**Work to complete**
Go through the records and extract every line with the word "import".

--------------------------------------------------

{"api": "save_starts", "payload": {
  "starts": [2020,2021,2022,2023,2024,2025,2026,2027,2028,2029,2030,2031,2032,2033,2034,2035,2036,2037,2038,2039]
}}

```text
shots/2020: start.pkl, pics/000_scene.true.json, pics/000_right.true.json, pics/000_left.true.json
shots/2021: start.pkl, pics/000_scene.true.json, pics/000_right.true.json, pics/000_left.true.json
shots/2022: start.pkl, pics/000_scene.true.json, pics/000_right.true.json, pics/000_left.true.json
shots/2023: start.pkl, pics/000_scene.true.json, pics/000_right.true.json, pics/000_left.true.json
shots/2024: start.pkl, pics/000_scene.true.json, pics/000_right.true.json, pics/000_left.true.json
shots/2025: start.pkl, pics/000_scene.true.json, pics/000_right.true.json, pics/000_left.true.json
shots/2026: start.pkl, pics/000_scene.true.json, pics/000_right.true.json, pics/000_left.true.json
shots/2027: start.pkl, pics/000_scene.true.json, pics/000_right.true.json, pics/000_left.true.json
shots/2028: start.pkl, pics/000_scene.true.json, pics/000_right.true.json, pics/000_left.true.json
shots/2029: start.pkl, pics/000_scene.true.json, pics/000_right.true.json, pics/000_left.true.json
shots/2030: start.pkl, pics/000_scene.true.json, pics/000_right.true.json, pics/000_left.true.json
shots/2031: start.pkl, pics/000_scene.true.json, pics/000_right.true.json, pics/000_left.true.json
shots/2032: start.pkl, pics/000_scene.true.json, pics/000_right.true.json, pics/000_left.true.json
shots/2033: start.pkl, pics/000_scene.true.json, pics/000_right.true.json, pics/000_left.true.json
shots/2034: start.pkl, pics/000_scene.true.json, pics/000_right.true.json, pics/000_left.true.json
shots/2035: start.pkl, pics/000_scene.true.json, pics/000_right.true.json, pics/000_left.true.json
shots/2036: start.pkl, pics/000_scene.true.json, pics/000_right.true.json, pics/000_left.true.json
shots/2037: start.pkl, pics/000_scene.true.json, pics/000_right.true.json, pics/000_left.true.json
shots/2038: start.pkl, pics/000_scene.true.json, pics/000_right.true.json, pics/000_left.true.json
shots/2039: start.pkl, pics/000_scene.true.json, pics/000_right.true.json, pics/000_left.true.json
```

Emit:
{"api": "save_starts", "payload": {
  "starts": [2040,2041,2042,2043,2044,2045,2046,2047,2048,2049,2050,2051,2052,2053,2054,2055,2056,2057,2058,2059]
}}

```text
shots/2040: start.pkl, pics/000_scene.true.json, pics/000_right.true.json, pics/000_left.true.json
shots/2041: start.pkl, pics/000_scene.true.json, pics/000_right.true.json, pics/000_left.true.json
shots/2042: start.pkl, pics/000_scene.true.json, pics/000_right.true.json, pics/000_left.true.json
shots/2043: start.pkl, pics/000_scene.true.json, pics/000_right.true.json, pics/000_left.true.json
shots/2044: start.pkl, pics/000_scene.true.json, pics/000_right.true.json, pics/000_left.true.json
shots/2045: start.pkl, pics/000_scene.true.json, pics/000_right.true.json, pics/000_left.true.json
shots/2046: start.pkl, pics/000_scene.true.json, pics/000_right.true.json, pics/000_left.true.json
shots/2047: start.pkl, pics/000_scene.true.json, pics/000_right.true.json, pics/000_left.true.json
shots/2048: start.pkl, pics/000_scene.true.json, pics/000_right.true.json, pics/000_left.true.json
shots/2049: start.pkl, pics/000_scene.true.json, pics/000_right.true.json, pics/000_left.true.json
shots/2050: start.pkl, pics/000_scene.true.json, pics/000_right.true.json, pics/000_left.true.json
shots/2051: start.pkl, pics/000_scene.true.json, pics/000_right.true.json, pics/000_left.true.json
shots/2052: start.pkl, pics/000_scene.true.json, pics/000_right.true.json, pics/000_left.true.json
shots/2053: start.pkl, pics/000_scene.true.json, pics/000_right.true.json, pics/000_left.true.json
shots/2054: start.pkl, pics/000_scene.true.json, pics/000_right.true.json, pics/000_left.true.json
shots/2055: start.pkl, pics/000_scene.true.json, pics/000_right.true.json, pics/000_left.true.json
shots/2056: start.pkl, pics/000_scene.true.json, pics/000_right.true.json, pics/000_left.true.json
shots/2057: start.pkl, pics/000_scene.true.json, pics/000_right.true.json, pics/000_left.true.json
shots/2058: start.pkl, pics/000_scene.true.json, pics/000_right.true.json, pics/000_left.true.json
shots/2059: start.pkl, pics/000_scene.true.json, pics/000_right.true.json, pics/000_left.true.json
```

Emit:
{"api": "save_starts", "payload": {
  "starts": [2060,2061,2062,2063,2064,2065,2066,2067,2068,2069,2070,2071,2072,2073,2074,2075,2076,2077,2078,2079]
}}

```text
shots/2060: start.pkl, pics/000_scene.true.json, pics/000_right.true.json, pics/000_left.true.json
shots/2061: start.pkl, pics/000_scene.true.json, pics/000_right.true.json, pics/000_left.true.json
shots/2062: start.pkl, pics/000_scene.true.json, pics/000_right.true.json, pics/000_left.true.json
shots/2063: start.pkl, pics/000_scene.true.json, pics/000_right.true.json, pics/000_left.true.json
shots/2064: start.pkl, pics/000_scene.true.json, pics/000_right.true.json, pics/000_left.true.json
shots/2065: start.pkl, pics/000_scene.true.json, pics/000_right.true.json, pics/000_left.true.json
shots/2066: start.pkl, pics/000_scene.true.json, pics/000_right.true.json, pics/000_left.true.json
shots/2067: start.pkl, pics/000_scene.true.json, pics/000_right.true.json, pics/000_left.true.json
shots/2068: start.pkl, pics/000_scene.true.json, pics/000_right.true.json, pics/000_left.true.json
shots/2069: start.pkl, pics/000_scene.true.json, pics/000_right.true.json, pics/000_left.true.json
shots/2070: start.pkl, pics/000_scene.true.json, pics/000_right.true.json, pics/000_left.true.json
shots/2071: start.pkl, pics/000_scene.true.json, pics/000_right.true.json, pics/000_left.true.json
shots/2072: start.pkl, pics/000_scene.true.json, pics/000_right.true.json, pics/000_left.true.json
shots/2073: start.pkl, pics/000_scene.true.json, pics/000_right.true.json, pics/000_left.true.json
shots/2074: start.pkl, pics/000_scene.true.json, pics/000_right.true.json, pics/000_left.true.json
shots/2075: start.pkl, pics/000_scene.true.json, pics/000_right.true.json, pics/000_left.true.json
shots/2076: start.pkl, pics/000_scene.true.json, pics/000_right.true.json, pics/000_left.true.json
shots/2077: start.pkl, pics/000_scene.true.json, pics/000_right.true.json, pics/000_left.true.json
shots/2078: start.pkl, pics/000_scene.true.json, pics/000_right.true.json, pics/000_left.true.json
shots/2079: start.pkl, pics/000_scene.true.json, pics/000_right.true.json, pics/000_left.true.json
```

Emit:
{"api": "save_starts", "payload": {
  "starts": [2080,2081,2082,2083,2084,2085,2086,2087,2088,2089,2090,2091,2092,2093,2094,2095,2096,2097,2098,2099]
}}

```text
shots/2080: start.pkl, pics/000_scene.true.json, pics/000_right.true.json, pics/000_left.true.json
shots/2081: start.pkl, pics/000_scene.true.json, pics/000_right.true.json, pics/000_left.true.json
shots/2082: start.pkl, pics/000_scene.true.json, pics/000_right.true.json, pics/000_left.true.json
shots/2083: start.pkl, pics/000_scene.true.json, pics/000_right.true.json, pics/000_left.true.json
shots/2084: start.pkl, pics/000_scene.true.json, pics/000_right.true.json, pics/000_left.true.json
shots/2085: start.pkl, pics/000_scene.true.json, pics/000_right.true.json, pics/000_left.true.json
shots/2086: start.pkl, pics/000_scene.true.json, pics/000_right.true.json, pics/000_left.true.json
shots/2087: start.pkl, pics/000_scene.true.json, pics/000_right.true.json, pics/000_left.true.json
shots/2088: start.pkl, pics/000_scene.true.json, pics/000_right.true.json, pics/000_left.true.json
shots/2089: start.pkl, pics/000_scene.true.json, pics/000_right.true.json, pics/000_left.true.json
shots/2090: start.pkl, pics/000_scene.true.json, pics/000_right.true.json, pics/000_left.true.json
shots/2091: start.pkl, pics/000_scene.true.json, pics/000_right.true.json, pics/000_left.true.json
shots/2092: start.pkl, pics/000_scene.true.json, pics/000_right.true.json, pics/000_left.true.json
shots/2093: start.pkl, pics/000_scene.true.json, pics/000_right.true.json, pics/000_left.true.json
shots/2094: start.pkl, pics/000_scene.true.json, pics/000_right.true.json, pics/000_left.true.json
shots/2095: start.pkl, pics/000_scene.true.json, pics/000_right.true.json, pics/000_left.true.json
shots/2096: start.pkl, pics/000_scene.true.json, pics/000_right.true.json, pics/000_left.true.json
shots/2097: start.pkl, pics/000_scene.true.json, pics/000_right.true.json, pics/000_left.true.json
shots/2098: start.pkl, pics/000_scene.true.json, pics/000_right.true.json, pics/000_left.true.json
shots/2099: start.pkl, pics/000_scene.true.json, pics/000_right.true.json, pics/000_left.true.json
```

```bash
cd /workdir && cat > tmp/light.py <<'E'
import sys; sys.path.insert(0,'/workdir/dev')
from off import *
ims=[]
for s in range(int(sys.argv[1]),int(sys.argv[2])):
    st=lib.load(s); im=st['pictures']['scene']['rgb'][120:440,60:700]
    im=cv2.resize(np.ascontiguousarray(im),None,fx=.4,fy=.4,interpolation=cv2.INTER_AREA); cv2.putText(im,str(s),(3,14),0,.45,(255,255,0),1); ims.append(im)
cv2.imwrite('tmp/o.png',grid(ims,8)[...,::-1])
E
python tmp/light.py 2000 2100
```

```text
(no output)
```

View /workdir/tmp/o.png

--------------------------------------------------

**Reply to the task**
import sys; sys.path.insert(0,'/workdir/dev')
from off import *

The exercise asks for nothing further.